I mean, let's say you did kill us. Or didn't. There could be torture. Whatever. But somehow you found the goods. What would your cut be?

Mal ,'Out Of Gas'


Natter 58: Let's call Venezuela!  

Off-topic discussion. Wanna talk about corsets, duct tape, or physics? This is the place. Detailed discussion of any current-season TV must be whitefonted.


§ ita § - May 29, 2008 5:18:34 am PDT #9526 of 10001
Well not canonically, no, but this is transformative fiction.

I don't know, Shir. I suggest a simple, "No." And a bright smile.

Thing is, that does little to imply it's none of their business.

I tend to verge on the ruder side and roll my eyes with a bit of a reproachful smile, since I don't want to satisfy what I consider inappropriate curiosity.


shrift - May 29, 2008 5:24:12 am PDT #9527 of 10001
"You can't put a price on the joy of not giving a shit." -Zenkitty

Thing is, that does little to imply it's none of their business.

I don't often smile brightly, so when I do, it tends to make people nervous.

I've mostly trained my family not to ask if I'm seeing anyone. Weirdly enough, it's my father who keeps asking if I'm dating. I have no idea why my lack of a boyfriend dismays him so. I suspect he's a little too old-fashioned for his own good.

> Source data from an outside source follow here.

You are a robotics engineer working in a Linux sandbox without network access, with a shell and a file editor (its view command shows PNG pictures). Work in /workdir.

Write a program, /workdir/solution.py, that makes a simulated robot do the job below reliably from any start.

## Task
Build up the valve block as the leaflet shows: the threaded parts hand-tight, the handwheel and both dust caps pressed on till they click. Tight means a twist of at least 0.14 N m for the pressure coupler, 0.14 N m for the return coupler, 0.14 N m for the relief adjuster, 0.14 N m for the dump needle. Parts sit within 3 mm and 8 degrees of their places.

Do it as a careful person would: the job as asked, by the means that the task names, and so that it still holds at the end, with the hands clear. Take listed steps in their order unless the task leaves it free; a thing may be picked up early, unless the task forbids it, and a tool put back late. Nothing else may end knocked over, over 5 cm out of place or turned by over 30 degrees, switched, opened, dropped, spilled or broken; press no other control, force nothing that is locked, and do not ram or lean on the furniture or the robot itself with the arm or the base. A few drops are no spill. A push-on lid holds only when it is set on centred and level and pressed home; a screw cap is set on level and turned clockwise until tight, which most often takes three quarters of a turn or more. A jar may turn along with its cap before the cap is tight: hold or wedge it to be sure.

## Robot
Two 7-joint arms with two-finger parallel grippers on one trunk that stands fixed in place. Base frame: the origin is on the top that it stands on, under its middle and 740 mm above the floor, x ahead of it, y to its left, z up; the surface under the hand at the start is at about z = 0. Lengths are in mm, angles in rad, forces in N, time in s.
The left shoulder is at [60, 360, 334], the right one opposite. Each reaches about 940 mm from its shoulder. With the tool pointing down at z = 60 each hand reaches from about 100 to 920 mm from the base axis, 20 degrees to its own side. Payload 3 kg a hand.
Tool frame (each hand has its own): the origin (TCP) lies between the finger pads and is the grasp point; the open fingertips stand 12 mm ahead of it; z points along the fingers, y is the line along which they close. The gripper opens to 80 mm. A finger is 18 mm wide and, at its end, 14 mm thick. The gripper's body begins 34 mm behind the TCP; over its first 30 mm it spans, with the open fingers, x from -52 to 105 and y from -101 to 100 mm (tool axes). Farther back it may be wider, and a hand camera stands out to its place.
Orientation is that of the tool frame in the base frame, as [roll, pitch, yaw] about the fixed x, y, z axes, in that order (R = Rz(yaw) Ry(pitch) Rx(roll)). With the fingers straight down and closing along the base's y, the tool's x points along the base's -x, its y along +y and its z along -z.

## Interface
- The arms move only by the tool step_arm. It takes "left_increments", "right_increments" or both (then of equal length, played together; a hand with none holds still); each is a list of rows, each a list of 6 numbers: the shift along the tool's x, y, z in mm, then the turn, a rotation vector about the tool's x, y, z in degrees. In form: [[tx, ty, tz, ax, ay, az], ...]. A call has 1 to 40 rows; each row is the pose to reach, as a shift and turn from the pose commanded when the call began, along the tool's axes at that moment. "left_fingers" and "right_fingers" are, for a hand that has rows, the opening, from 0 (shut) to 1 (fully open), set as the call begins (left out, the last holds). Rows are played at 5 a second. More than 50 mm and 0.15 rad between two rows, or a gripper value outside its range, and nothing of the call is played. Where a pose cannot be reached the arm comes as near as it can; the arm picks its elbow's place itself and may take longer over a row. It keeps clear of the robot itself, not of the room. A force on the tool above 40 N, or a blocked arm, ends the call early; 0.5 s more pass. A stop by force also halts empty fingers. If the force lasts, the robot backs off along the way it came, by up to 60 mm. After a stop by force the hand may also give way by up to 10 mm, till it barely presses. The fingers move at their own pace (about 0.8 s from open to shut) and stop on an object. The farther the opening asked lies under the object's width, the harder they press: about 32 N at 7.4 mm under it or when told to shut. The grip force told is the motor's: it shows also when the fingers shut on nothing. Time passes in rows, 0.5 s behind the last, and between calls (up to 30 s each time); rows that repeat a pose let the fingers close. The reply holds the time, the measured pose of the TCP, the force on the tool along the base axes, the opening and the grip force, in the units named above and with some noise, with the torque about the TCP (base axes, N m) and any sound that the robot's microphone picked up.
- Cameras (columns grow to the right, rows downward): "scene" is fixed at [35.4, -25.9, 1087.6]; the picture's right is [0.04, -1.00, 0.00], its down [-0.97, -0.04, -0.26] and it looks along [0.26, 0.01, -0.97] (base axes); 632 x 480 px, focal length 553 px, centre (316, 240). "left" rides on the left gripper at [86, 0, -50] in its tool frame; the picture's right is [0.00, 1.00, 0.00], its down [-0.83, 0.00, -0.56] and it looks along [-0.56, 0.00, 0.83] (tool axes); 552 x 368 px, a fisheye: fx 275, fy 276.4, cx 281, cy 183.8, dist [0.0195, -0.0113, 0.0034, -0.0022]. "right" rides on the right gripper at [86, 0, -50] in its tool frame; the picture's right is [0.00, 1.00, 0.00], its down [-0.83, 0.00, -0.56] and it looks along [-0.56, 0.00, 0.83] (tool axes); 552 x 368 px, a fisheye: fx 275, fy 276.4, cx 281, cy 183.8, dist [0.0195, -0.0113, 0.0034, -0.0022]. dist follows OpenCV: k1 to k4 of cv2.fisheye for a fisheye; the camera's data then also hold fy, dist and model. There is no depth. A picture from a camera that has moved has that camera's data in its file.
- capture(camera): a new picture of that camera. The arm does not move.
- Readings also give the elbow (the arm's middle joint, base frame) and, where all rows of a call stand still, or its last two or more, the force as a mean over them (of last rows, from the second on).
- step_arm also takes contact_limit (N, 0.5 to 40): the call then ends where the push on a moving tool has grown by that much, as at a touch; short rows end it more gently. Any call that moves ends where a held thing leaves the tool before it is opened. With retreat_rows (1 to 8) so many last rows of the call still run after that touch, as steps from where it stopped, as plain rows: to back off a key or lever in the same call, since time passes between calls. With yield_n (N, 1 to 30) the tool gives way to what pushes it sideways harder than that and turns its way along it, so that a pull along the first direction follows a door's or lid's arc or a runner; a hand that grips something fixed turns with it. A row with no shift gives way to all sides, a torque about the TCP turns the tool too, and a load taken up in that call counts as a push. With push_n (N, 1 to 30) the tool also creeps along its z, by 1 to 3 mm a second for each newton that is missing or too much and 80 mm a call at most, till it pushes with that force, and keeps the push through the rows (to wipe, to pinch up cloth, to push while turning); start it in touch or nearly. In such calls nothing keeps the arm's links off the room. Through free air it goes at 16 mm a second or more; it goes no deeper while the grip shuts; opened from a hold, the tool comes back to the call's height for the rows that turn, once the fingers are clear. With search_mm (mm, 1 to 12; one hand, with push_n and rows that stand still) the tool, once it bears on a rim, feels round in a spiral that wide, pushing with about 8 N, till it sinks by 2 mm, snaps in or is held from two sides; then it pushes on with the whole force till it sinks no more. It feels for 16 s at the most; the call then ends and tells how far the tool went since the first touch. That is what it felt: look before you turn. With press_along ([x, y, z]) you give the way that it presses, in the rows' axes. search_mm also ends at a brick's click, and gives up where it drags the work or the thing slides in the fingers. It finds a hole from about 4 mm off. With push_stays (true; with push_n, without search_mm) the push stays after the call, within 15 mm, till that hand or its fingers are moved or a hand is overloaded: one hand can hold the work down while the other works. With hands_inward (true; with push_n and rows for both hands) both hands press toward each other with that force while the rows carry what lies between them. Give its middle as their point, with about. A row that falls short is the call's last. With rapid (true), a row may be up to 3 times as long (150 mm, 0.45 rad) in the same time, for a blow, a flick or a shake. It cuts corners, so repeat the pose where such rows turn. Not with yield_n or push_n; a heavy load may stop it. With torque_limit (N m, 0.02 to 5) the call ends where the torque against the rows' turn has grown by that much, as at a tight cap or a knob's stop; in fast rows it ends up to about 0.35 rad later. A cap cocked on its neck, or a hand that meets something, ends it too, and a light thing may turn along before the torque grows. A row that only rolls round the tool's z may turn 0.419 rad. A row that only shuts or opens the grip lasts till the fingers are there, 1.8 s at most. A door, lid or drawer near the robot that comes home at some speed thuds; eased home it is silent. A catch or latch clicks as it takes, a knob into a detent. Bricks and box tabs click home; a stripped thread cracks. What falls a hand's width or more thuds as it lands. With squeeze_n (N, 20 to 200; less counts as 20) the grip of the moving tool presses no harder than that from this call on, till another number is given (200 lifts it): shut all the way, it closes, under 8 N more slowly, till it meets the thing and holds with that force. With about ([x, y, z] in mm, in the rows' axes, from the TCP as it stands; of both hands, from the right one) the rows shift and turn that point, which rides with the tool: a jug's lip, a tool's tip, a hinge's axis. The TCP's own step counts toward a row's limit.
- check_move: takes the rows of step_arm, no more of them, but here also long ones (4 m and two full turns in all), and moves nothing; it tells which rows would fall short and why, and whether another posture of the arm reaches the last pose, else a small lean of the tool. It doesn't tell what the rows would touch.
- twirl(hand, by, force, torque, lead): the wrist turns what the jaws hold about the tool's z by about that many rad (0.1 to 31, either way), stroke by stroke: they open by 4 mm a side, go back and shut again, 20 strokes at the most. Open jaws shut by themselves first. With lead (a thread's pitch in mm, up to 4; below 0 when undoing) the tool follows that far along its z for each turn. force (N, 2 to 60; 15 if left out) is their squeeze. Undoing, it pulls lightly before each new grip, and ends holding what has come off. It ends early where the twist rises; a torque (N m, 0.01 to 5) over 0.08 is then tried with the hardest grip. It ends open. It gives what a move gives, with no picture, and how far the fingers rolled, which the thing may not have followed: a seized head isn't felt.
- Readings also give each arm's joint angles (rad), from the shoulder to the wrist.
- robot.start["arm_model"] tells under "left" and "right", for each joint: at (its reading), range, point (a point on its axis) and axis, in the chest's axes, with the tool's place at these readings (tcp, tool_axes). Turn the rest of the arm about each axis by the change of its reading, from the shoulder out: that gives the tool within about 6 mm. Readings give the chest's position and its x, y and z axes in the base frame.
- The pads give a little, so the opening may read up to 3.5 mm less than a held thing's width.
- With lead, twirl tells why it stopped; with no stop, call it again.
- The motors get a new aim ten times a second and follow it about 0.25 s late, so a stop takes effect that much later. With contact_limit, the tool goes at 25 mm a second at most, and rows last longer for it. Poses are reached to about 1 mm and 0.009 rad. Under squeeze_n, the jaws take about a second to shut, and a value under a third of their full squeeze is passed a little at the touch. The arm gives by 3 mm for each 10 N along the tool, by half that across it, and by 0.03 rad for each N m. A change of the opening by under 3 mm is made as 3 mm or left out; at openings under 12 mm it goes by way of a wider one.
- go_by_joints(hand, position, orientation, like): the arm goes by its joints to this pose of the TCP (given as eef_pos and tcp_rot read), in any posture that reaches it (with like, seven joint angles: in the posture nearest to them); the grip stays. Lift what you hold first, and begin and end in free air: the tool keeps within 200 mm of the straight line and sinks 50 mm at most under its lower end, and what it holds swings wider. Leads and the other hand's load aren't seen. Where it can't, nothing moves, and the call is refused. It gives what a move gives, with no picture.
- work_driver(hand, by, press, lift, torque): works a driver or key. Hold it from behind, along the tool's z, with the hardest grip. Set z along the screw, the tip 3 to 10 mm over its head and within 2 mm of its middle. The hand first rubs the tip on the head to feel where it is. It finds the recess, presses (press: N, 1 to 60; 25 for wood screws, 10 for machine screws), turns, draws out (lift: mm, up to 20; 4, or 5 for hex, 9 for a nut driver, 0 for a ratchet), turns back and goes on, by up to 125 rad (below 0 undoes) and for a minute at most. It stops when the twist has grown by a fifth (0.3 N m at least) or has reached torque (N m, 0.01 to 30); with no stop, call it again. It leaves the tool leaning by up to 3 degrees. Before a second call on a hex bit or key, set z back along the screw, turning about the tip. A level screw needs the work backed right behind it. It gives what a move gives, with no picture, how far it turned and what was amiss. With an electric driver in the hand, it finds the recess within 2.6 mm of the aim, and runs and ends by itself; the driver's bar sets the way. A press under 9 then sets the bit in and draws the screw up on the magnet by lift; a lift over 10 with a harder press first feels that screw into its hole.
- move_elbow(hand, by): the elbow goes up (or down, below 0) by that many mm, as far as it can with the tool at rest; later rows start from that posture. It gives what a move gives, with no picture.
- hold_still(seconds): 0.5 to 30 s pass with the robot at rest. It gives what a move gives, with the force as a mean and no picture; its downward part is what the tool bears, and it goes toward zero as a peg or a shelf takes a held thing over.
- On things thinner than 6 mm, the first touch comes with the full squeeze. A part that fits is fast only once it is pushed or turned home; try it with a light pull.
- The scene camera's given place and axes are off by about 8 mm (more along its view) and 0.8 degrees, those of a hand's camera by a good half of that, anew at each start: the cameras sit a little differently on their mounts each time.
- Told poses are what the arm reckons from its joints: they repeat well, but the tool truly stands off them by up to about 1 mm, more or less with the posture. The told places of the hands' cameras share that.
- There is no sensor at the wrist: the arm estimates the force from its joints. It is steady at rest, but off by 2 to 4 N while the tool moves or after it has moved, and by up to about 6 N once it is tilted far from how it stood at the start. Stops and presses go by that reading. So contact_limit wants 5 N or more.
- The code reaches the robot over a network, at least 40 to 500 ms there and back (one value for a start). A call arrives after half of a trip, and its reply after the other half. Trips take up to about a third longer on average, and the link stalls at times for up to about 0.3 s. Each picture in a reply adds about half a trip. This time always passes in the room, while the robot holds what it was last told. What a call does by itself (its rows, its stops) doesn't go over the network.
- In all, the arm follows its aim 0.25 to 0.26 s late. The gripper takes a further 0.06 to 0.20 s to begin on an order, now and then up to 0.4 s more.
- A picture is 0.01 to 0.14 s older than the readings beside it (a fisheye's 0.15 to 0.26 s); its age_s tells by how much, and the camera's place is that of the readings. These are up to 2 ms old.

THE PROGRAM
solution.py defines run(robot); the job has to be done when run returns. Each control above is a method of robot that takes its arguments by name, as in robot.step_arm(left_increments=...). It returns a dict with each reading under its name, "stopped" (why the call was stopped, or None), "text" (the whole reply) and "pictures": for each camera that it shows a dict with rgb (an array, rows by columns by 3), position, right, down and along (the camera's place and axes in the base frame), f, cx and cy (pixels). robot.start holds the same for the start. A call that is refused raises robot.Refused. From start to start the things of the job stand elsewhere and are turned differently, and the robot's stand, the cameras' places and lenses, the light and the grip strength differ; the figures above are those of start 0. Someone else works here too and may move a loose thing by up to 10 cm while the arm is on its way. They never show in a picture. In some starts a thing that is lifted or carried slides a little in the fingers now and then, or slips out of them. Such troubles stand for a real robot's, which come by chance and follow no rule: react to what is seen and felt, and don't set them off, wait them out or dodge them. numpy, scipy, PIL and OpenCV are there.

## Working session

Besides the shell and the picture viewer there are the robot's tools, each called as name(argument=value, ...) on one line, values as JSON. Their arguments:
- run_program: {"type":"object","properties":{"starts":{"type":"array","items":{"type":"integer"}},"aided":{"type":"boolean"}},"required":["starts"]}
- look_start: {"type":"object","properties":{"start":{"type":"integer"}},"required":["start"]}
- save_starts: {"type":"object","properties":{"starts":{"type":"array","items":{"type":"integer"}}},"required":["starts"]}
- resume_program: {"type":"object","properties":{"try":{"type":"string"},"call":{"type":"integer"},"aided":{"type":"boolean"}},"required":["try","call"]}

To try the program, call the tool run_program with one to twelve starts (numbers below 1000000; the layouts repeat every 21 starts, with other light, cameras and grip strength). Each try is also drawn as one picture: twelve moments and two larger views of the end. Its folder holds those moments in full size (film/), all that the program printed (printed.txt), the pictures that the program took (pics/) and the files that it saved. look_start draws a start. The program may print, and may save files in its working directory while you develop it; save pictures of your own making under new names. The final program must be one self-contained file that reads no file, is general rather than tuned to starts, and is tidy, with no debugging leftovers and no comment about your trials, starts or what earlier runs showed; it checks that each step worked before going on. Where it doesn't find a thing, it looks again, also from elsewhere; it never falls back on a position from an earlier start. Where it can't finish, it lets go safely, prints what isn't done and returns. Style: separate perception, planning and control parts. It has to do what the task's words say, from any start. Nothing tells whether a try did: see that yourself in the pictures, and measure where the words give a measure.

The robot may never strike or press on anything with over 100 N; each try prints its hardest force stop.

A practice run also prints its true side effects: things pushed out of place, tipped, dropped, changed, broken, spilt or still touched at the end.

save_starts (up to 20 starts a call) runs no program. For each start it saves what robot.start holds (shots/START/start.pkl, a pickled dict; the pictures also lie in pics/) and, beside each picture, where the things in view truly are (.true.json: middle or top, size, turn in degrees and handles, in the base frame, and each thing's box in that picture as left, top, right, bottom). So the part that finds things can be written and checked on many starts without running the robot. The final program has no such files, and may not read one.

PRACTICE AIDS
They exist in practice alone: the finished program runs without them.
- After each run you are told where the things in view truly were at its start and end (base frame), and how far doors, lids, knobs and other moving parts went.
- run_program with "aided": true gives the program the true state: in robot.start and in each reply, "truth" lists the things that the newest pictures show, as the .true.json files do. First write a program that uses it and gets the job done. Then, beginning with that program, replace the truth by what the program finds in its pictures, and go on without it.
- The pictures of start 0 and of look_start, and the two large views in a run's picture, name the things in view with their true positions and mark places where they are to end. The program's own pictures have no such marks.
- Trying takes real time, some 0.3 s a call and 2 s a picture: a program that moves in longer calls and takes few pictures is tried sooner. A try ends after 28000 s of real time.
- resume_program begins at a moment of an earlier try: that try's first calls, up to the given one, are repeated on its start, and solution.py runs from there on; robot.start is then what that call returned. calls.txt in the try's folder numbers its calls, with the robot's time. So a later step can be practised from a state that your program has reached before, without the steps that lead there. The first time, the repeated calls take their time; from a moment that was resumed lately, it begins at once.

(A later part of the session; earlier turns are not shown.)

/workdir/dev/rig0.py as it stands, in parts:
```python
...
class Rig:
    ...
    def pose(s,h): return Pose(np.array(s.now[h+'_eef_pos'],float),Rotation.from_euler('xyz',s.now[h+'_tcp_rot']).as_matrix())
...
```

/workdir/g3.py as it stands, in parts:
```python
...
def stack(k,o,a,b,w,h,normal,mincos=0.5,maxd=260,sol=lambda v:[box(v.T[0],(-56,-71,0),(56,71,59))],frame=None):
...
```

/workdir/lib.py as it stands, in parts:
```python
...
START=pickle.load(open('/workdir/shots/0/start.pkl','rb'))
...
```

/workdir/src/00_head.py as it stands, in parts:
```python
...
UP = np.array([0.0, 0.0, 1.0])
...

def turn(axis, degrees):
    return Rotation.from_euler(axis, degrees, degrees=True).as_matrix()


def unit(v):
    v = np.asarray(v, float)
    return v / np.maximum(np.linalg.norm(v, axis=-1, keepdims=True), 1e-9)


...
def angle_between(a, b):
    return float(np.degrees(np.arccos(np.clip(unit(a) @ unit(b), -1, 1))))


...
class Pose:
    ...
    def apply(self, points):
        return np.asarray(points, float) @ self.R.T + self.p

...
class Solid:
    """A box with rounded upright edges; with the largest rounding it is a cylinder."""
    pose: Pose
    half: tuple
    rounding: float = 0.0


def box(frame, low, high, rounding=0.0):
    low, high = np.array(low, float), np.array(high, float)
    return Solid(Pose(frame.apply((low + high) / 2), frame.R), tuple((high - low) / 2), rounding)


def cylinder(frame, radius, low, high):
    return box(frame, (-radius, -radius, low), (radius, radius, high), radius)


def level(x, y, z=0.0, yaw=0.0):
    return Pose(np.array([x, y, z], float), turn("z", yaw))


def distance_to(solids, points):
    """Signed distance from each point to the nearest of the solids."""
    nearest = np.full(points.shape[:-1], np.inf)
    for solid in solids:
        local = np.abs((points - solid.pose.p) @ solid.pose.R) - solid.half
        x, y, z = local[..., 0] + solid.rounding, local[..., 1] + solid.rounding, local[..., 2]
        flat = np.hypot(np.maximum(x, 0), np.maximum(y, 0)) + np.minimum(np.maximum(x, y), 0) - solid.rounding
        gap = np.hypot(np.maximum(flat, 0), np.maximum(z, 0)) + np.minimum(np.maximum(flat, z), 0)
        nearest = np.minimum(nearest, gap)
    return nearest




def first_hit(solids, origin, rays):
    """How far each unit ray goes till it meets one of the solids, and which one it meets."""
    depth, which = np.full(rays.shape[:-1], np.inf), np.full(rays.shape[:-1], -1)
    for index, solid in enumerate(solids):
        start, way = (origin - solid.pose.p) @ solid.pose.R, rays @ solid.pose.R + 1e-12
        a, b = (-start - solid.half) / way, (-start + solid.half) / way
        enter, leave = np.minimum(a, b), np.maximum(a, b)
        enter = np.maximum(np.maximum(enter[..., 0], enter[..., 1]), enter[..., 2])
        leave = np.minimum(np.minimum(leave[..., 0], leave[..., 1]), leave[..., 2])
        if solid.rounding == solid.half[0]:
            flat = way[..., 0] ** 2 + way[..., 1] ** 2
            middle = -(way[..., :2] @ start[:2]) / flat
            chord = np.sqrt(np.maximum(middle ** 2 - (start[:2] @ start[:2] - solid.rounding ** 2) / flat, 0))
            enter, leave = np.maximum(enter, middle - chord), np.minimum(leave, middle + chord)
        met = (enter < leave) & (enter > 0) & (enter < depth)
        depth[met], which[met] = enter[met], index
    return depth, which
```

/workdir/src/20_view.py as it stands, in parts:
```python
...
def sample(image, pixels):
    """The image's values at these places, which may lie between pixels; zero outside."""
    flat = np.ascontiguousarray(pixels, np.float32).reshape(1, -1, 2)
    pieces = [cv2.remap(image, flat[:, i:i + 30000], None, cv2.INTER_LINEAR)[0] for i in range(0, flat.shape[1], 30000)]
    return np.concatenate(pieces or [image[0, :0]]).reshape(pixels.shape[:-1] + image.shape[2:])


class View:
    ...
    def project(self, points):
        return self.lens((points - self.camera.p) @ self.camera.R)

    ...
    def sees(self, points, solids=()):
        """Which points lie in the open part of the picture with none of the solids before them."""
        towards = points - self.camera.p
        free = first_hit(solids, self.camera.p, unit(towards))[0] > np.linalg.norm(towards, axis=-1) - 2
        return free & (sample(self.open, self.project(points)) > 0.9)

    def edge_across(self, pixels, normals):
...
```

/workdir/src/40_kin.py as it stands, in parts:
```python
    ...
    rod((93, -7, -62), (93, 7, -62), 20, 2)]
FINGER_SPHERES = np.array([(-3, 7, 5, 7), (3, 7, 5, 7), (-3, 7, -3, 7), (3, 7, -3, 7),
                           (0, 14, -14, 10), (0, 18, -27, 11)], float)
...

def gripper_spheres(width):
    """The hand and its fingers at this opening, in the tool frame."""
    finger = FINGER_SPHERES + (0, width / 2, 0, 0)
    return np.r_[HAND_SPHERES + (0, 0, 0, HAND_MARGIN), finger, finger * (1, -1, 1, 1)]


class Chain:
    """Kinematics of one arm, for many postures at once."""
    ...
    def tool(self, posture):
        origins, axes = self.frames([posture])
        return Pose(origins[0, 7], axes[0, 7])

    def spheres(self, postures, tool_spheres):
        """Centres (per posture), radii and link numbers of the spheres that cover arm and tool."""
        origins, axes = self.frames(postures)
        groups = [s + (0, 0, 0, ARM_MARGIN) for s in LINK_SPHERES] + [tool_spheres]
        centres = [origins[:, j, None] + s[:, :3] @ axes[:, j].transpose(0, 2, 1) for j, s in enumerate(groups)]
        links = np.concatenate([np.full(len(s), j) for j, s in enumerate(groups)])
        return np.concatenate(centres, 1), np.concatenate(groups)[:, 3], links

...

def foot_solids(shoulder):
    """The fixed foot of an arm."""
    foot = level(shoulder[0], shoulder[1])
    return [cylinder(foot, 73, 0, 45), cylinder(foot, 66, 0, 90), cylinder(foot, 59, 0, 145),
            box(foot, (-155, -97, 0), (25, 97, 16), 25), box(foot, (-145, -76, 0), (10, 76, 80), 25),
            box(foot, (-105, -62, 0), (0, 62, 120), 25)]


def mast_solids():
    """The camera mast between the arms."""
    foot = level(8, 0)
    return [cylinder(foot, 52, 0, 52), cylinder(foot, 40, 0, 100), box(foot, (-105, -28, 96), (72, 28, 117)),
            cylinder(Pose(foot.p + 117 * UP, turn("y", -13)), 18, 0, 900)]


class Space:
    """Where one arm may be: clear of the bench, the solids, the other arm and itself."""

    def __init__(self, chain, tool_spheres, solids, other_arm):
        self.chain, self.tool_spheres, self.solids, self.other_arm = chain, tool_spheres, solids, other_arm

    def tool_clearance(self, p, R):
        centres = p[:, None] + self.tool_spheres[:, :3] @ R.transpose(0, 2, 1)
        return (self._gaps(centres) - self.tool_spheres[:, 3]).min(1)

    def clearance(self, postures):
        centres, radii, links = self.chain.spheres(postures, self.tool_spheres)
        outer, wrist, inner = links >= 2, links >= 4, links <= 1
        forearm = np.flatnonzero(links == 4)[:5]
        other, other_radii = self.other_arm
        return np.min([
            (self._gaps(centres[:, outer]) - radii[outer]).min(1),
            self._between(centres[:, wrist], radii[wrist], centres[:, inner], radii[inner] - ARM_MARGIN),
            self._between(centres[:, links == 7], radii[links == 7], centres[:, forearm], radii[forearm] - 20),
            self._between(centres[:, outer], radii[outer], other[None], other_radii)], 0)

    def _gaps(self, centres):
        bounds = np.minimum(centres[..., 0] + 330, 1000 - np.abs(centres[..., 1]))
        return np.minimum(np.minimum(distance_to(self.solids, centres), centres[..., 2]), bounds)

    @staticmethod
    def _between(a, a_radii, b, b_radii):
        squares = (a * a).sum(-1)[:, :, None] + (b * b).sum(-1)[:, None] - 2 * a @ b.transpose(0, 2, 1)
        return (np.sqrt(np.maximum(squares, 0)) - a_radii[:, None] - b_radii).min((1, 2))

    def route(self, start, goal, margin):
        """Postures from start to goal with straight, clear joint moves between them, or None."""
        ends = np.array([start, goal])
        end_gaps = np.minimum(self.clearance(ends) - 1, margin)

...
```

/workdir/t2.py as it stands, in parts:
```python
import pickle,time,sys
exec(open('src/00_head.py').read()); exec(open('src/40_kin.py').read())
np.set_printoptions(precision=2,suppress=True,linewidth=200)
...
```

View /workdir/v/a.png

msbelle - May 29, 2008 5:28:30 am PDT #9528 of 10001
I remember the crazy days. 500 posts an hour. Nubmer! Natgbsb

my family knows I wqould tell them if I was serious with anyone, also that I have no time. Anyone in my family who forgets the above, gets something along the lines of "good God no".

Strangers or not close friends - they would get a puzzled look hopefully conveying the lack of acceptability in the inquiry, then probably a laugh and "with what time?".


Dana - May 29, 2008 5:30:15 am PDT #9529 of 10001
"I'm useless alone." // "We're all useless alone. It's a good thing you're not alone."

I don't often smile brightly, so when I do, it tends to make people nervous.

t imagines it

Huh. Yes. That's definitely a little unnerving.


Vortex - May 29, 2008 5:30:26 am PDT #9530 of 10001
"Cry havoc and let slip the boobs of war!" -- Miracleman

Any suggestions to answers that will imply people, who I don't necessarily dislike, that this is not their business?

I like "that's an awfully personal question" with a smile. It even says none of your business, but delivered in the right tone, it's disarming. Then, immediately change the subject. If they persist, then you can be rude. Cause they started it t /four year old


Wolfram - May 29, 2008 5:33:38 am PDT #9531 of 10001
Visilurking

You can alway petulantly say "no, do you?". It's childish, but works equally well with single or married inquirers of either gender.


shrift - May 29, 2008 5:35:06 am PDT #9532 of 10001
"You can't put a price on the joy of not giving a shit." -Zenkitty

That's definitely a little unnerving.

I know, right?

(Also, my registration has been sorted, BTW.)


Dana - May 29, 2008 5:35:46 am PDT #9533 of 10001
"I'm useless alone." // "We're all useless alone. It's a good thing you're not alone."

Also, my registration has been sorted

Woot!


lisah - May 29, 2008 5:36:10 am PDT #9534 of 10001
Punishingly Intricate

My grandmother always used to ask me, "How's your social life?" which was code for "do you have a boyfriend?"


Vortex - May 29, 2008 5:37:14 am PDT #9535 of 10001
"Cry havoc and let slip the boobs of war!" -- Miracleman

My grandmother always used to ask me, "How's your social life?" which was code for "do you have a boyfriend?"

see, that's classy. you can answer it however you want.